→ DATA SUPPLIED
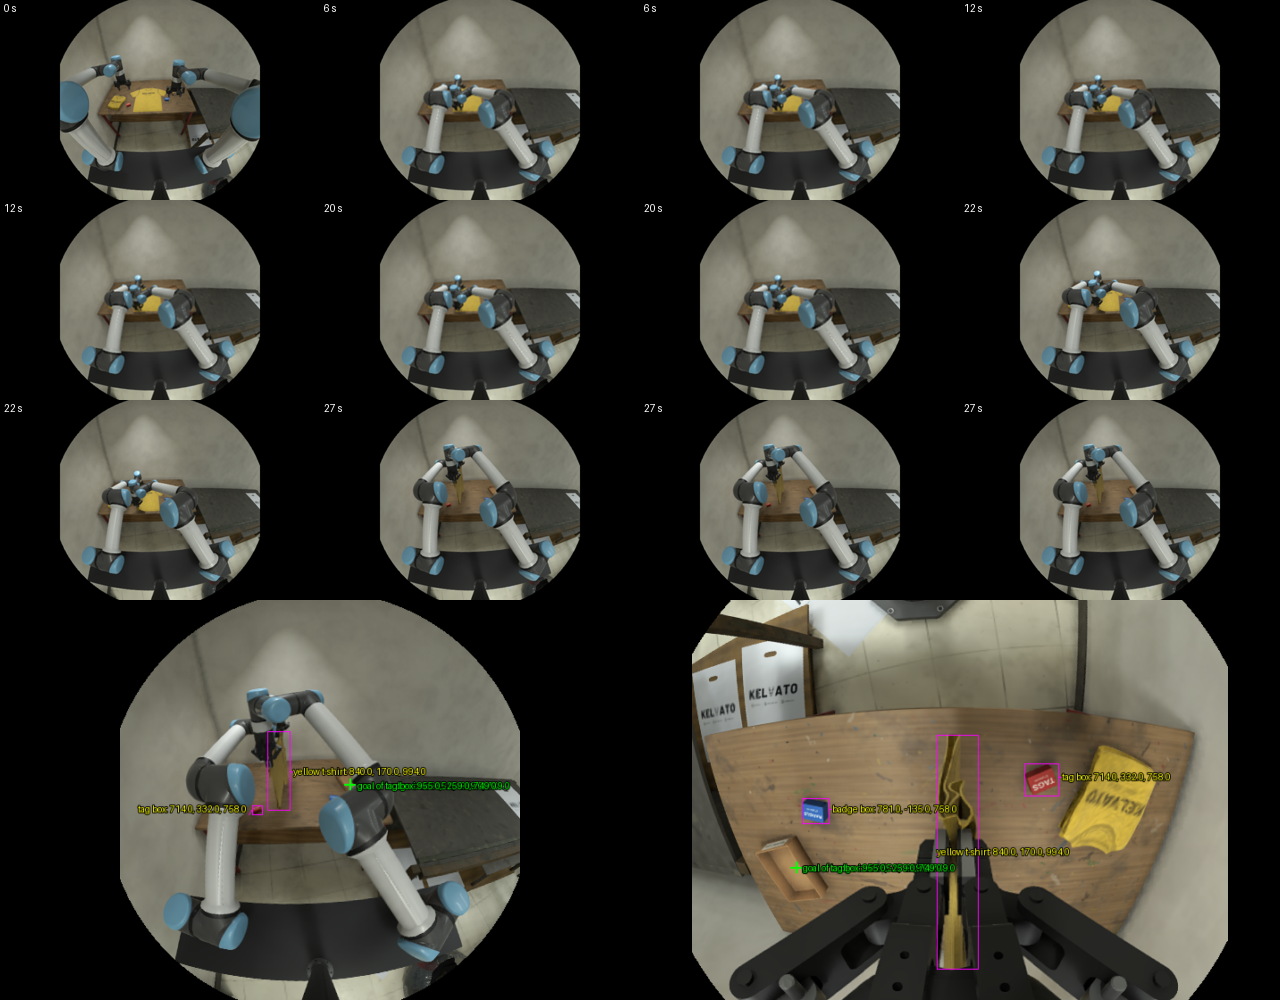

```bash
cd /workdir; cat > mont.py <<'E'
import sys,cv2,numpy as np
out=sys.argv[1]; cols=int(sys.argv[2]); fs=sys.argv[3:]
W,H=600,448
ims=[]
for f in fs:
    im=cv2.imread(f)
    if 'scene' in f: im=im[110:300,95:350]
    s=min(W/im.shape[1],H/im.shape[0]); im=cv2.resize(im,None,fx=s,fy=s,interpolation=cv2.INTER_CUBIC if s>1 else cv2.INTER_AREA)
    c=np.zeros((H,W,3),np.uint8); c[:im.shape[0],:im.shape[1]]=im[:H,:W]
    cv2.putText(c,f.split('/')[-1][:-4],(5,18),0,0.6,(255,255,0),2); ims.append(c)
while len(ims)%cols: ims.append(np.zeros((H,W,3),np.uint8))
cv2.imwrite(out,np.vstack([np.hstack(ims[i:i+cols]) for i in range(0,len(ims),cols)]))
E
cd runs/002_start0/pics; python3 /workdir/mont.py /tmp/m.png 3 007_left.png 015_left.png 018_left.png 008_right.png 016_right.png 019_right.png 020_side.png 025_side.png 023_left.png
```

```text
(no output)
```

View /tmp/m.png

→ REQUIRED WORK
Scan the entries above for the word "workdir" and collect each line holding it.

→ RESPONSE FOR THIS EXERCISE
cd /workdir; cat > mont.py <<'E'
cd runs/002_start0/pics; python3 /workdir/mont.py /tmp/m.png 3 007_left.png 015_left.png 018_left.png 008_right.png 016_right.png 019_right.png 020_side.png 025_side.png 023_left.png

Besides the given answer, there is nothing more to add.